呟きと溜め息
遅筆ですいません。
どうしても執筆にムラが出てしまいます。
コンスタントに書けるようになりたいです…
「お兄、ちゃんと食べてくれてるかな?」
未希は教室の窓から澄みきった青空を見ていた。
「そこ!食事中に余所見しない!」
未希の友人の香苗が教育的指導をした。
「あっ、ごめ〜ん」
「こう見えて風紀委員なんだからね♪」
「うん、知ってる…最近、茶髪を先生から指摘された事も知ってる…」
「うっ…何故それを…」
「皆知ってるよ♪風紀委員なら黒く染めたら…」
「そんなデビルアイで見ないでよ…これはhideファンの私のアイデンテテティーなの!」
「それを言うならアイデンティティーでしょ?」
「二人ともどっちでもいいから…早く食べないと昼休み終わっちゃうよ!」親友の知佳が声をかけた。
「ふたなり…どっちでも?」
未希が下ネタで現状回避を試みる。
「黙って食べる」
知佳の一言で現状に引き戻された。
「「は〜い」」」
アルマイト製の器を持って、生命維持の意味合いの強い給食を三人共、黙々と食べていった。

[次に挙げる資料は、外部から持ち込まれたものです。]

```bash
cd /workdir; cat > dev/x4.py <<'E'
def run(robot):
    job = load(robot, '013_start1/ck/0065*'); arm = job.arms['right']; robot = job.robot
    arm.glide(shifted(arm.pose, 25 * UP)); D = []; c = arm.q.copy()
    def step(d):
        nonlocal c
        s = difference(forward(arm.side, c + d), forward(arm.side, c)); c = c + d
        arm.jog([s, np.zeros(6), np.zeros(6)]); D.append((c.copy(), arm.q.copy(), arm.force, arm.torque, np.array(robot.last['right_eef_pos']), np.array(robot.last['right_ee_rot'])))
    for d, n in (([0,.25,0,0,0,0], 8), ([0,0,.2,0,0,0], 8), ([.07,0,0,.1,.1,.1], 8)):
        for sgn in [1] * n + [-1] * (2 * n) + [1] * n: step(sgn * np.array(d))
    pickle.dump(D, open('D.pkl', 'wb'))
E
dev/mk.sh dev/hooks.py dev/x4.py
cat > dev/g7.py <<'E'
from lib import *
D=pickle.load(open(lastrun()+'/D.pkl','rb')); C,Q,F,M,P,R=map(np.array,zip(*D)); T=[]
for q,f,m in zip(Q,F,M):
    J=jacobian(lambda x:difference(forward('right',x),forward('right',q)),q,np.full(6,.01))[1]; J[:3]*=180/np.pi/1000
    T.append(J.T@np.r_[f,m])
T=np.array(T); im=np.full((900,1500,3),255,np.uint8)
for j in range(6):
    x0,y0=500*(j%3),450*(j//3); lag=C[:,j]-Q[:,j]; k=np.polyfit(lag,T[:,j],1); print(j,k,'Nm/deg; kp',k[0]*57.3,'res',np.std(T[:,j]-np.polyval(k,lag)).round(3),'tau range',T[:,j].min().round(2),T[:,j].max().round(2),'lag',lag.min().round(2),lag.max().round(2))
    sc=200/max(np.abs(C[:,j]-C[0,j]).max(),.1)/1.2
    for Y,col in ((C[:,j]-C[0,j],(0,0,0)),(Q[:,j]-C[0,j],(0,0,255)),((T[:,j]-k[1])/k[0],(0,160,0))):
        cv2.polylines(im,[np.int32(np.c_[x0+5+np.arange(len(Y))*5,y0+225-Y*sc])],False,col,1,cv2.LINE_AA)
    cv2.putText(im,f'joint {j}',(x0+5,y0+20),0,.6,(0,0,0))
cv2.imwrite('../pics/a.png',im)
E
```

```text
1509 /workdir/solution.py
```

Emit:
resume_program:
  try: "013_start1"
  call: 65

未希は給食を口の中に流し込みながら、「パパのスープといい勝負ね」などと考えていたのだった。
「強の弁当は相変わらず凄いな…」
昼休み友人と一緒に昼食を食べると、毎回言われる一言に強は素っ気ない返事をする。
「そうか?」
「そうかじゃね〜よ!毎回運動会か遠足みたいな弁当持ってきて…それを平気で平らげる、お前の胃袋が信じられん!」
「ちょっと多目なだけだぞ…」
「それの何処がちょっとなんだ?四百字以内に答えよ!」
「なにそのでき損ないの問題は?」
「でき損ないは、お前じゃボケ…何も感じないのか?お前は…」
「だから、何が?」
「その異常なまでの手の込んだボリューム弁当を前にして何も感じんのか…お前の妹凄すぎだろ…いろんな意味で…」
「いろんな意味で?…例えばどんな?」
「お前に言い寄らない女子がいないのも頷ける訳だ!」
「おい!」
「なんだ?」
「答えになって無いだろ!」
「お前なぁ…妹の異常な愛を感じないのか?」
「うちの兄弟愛は普通に良好なだけだ」
「だから、これの何処が普通って…あ〜、もういい…俺が馬鹿だった」
「分かってんじゃねぇか」
「おまっ…」
「昼休み終わっちゃうよ!」
望美が苛立った声をあげる。
「お〜、怖」
「和人私の何処が怖いのか言ってみな!」
「強の妹ネタに過剰反応するところ♪」
「アンタねぇ…ケンカ売ってる?」
「赤札特売中…」
「ほぉ〜紅い鮮血が見たいと…」
「まぁまぁ、二人とも!!ケンカは良くないぞ!いくら仲が良くても!夫婦喧嘩は誰も食わんぞ」
「誰が夫婦喧嘩だボケ…」
「そうよ!私も願い下げだわ!」
「お似合いだと思うけどなぁ…」
「だいたい、このケンカの原因は…」
「原因は?」
「強だ!」「強よ!」
「俺?」
「そうそう」
強逹のいる教室の隅で女子生徒逹が話し込んでいた。
「強君と…和人君どっちがいい?」
「私は山本君かな?」
「私も」
「男は顔じゃないわ!その点、和人は運動神経抜群で…やっぱり男は体力でしょ!」
「でも、和人君は望美が好きみたいだし…」
「強君にアプローチしようものなら…望美が黙って無いだろうし…」
「なんか?空しいわね…」
女子生徒逹は大きく溜め息をついた。